Oscars Drama: Why Care?

It was the slap heard around the world. Even if the Oscars aren’t your thing, somebody you know texted you on Sunday night after watching Will Smith slap Chris Rock following Rock’s joke about Smith’s wife, Jada Pinkett Smith.

If this is somehow news to you, Rock’s remark was aimed at Pinkett Smith’s shaved head. He referred to her as “G.I. Jane,” a comment that Pinkett Smith showed little reaction to, but that compelled Smith to march up on stage and slap and cuss Rock out.

Considering Pinkett Smith’s openness about her alopecia, the cause of her hair loss and shaved head, Rock’s ad-libbed joke is widely considered to be offensive, and Smith’s reaction was a valid defense of his wife.

On the other hand, maybe the joke hit a little too close to home for other reasons. People have been obsessed with the Smiths and their ambiguously-open marriage for years, so Smith’s impassioned response is particularly interesting to those who keep up with celebrity drama.  It should be noted that the joke came after a recent rise in discussions on social media about Pinkett Smith’s “poor treatment” of her husband due to her alleged relationships outside of their marriage. 

Either way, it, and the Oscars in general, shouldn’t really matter that much to us.

Social media has its annual spikes of celebrity obsession: the Met Gala, the Oscars, the Grammys. Our year is routinely interrupted by the latest celebrity event, during which we drop every other issue “du jour” in favor of tearing apart outfits, nominations and speeches. 

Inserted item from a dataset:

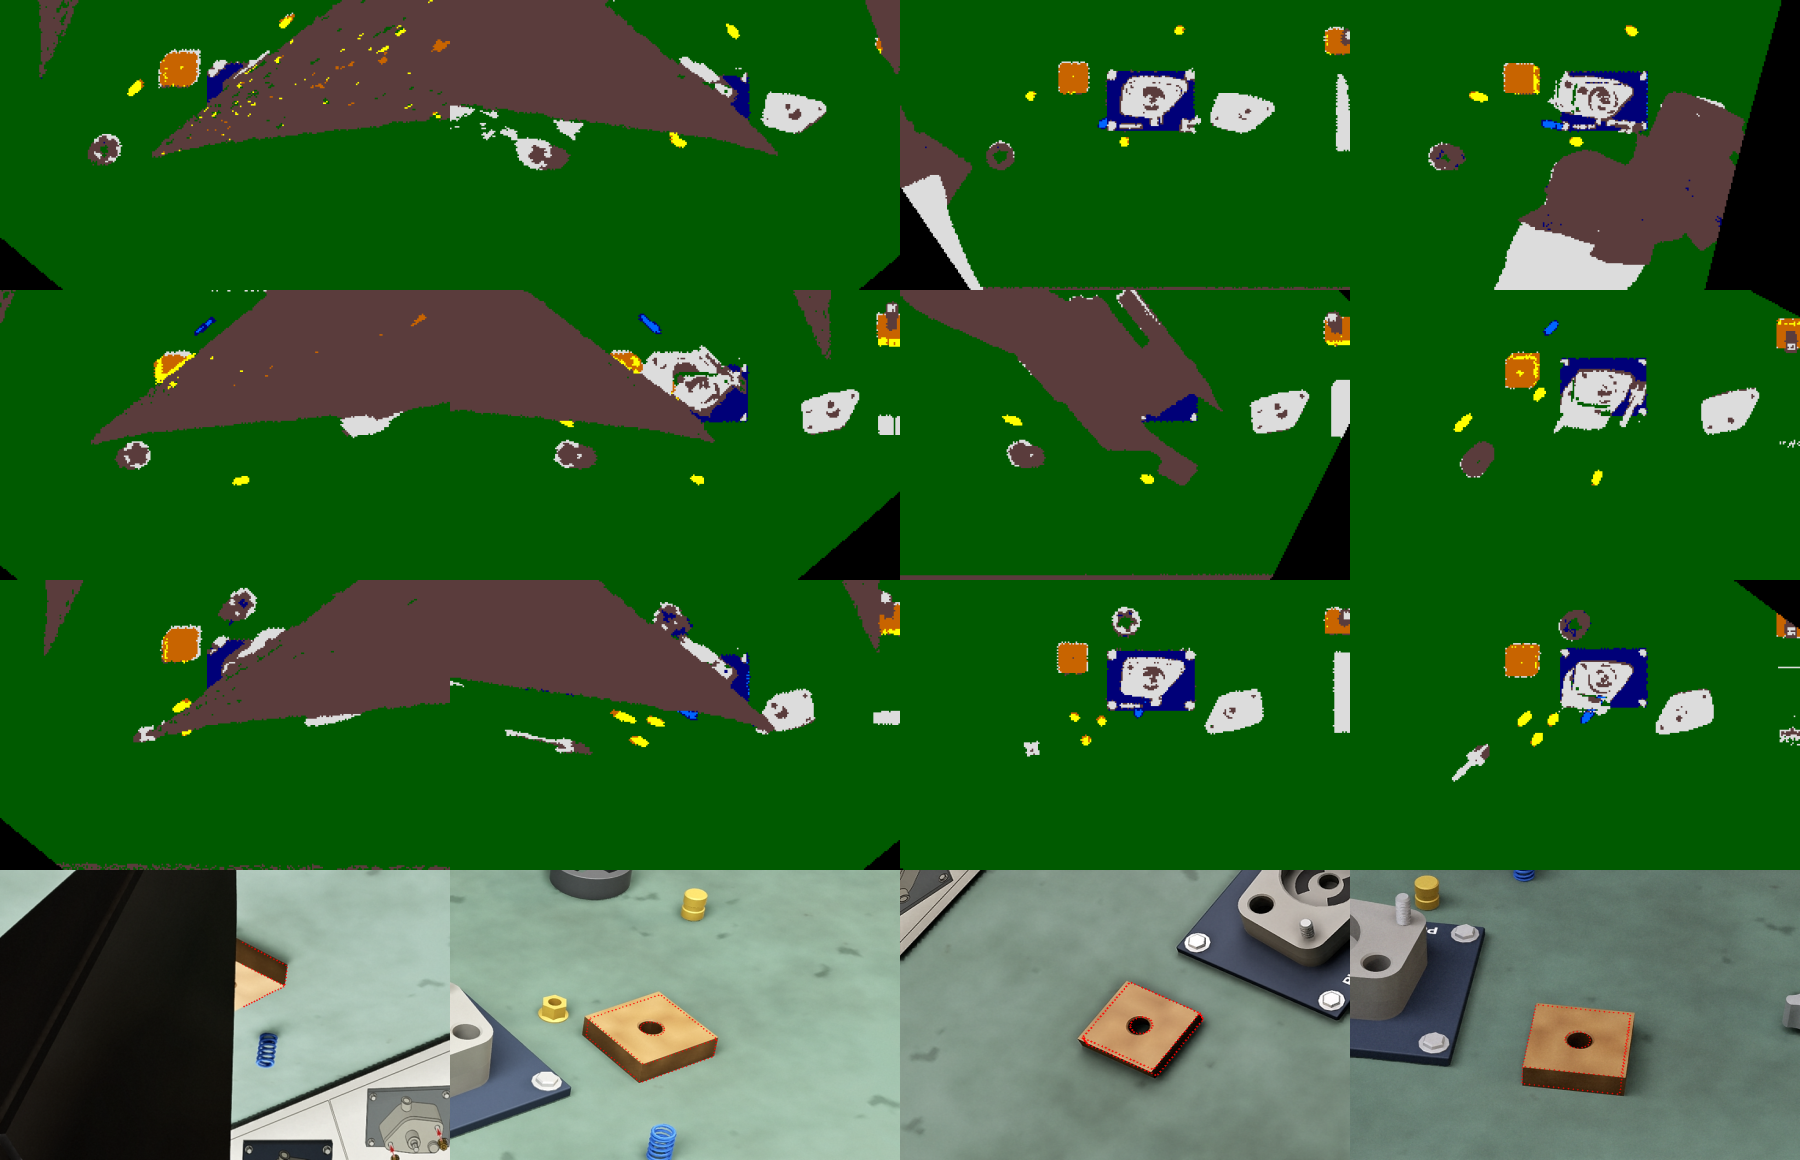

Every week, it feels like another celebrity couple’s personal issues take the internet by storm. There’s something to be said about how these events are put on by the inner circle, for the inner circle, and yet we keep looking in, like this should interest us at all. Caligula himself could never have imagined the low-quality circuses we choose to focus on.

It’s not like we’re tuning into these events for their actual merits. The Grammys are allegedly rigged. The Oscar nominations and winners are so predictable that the term “Oscar Bait” commonly refers to tragic films addressing social and historical issues, was parodied by Seth Meyers in 2017 and still hasn’t fallen out of style. While there’s no “winner” at the Met Gala — other than perhaps the Costume Institute itself, as the gala is the source of the majority of its funding — it’s mainly a way for designers to gain publicity by dressing the celebrities whose tickets they pay for. Sure, the outfits are pretty to look at (and absolutely tear apart on Twitter), but the focus of the event is still largely about the elite networking and looking good for the cameras.

The question is, why do we care? Few charitable events get the attention the Met Gala does. The Hugo Awards, a series of literary prizes, get little attention outside of writer’s circles. Do we watch random shoppers in Target duke it out over their impending divorces, or do we reserve this honor only for the richest and most famous? Sure, we all mock the tone-deaf lipservice the attendees pay to the latest social issue at the Academy Awards, but that at least is an attempt to focus on something that matters more than who looks good and what inanities of their personal lives are going to be on display.

It’s time to stop caring so much about Oscars drama. The bread has gone stale, and the circuses are closed. Oscars drama is the most superficial of superficial entertainment: It’s not impactful, it’s not meaningful and it’ll be irrelevant by the time this is printed. 

Maybe we only continue to care due to the same instinct that inspires our consumption of cringe compilations and college Barstool accounts. It could be that, in the past, we would have all been medieval peasants gleefully watching our feudal lords sic their hunting dogs on each other. After all, life can be thankless in many ways, and engaging in celebrity worship is a form of escapism like any other.